Tuesday, November 17, 2015

Some time ago I read a comic series (the name of which I'm not going to openly admit to) about the misadventures of a person in a distant future dystopia... or three, or five.  Each issue explored a slightly more altered interpretation of “human”, and in each issue the line became more and more blurred as the complexity of intelligence and capability of introspection increased.
The humanoid robots were easy: they weren't human. Simply having human shape and speech and an intelligence isn't enough. Aside from the metaphysical questions of intelligence and free will, that's still not a human entity. Classic robots, borrowed from an earlier time in science fiction where the mind was the key to humanity.
The dualistic, dueling AI pair blurred the lines. While one claimed to be human, and believed it was human, it had no body and a Self that was an amalgamation of memories, data, personalities and programming. The sympathies of the main character were initially swung by its “humanity”, but as events progressed, it became clear that neither AI thought in human ways despite one believing it was human. The gulf between the perspectives, motivations, inner thoughts, and fundamental mental processes of the main character and the AIs became more apparent and more ominous. The assumption that personality and emotion created humanity was destroyed.

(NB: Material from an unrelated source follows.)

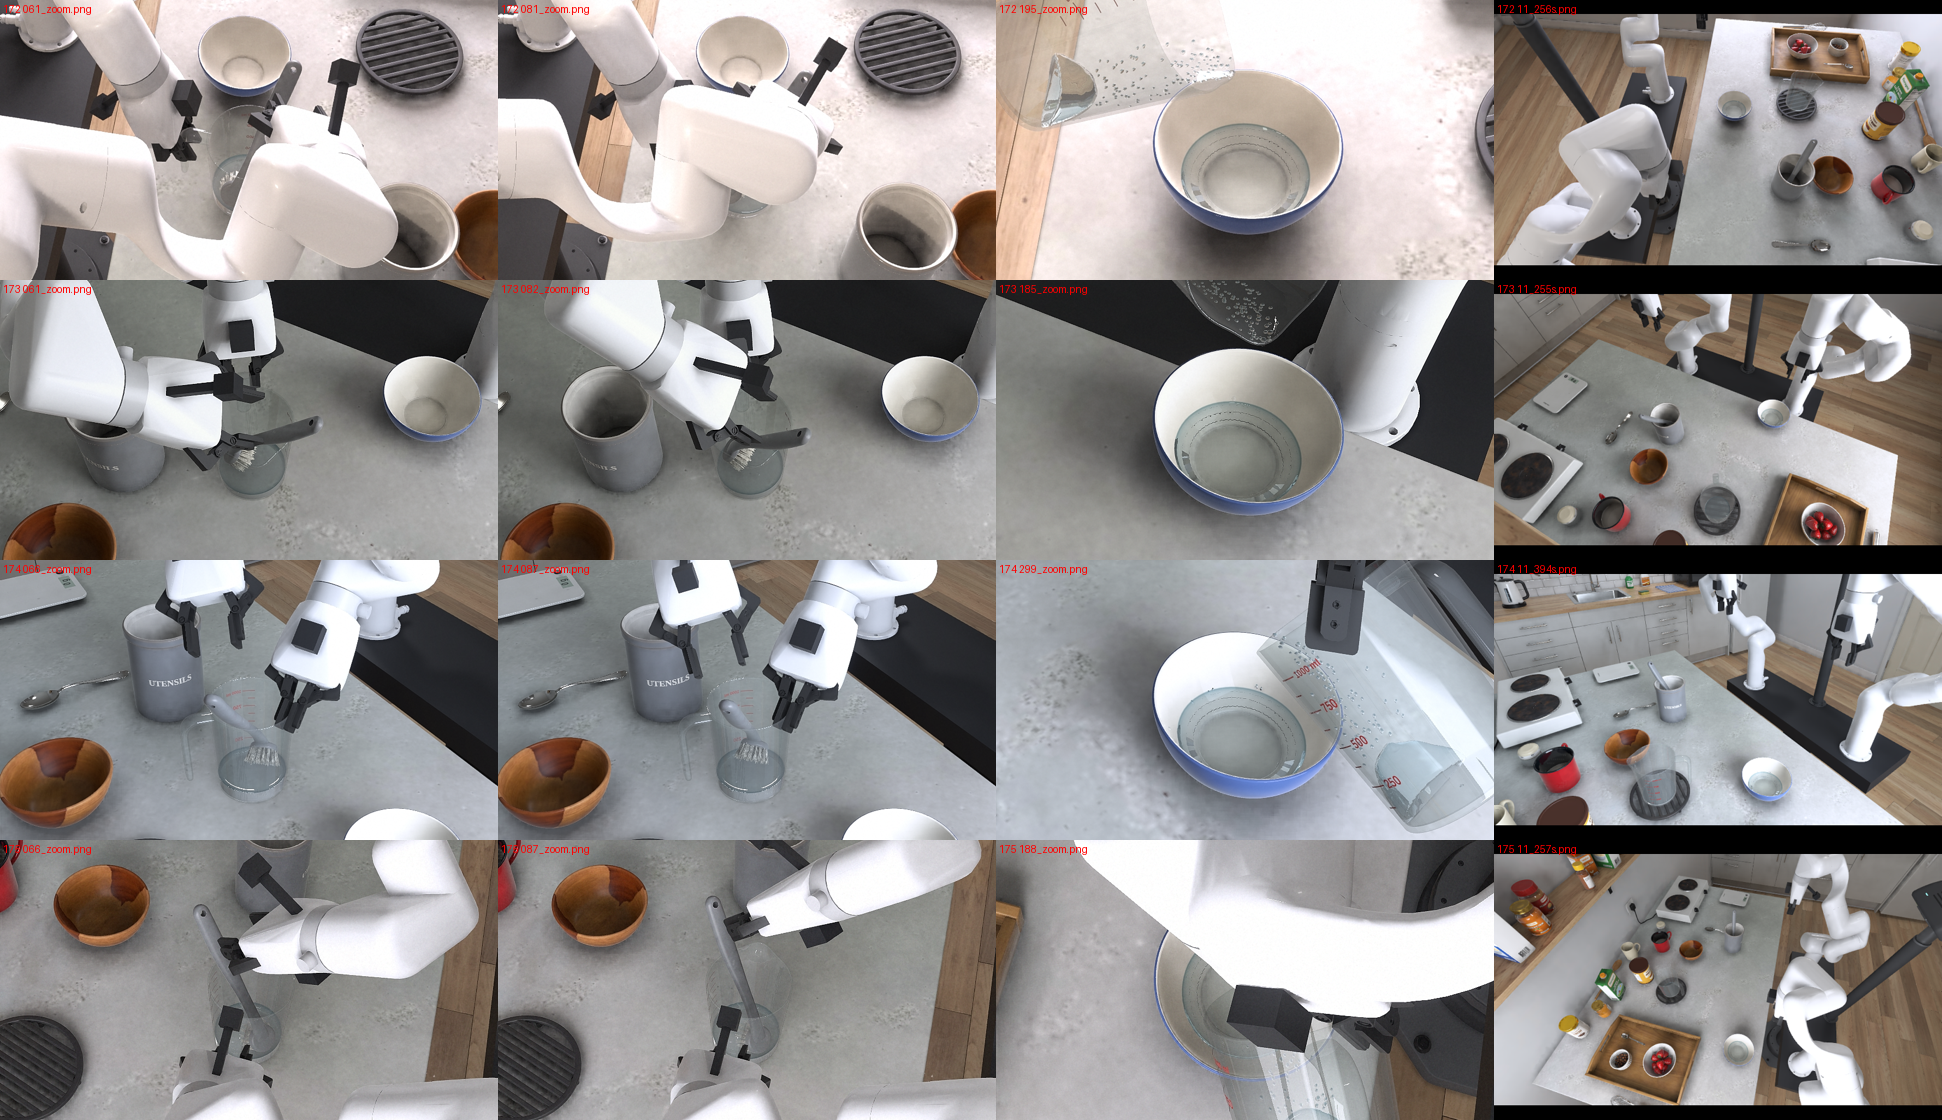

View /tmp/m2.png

As the series progressed, variations on the theme of “what is human?” became more complex. People's minds being moved into machines, conflicting and merging with the innate firmware or bios of the machine to create an ego/id that is both human and not; is this person still who they were, if their subconscious is now something different? Clones, programmed personalities, and alien mimicry all get touched on. Eventually, in a far and distant time, a race of sentient machines with individual personalities and free will spend eons trying to “reinvent” humanity and inadvertently “fail”; they create a species of perfect human genetic and mental copies who don't think they're human because they were created by machines. In the end, the “last human” turned out to be not human at all, and somewhere in the intervening time we missed when that happened. Now the question is “what is More Human, when there are no original humans to compare to? And what are we actually comparing?” in an environment where machines are, basically, human beings with metal and plastic bodies.
Each aspect of human existence, from genetics to intelligence, free will to emotions, identity to culture, was systematically questioned and a scenario created that straddled the line between human and “artificial”, or erased it entirely. In each case a challenge was made to the reader to pick exactly where in the gradient the line should be drawn, then in a few pages that line would be intentionally (and often tragically) blurred again. Oddly, or perhaps pointedly, this deep exploration was embedded in a prurient stew of sex, violence, and debasement; another facet of humanity rarely explored when the topic is artificial life and intelligence.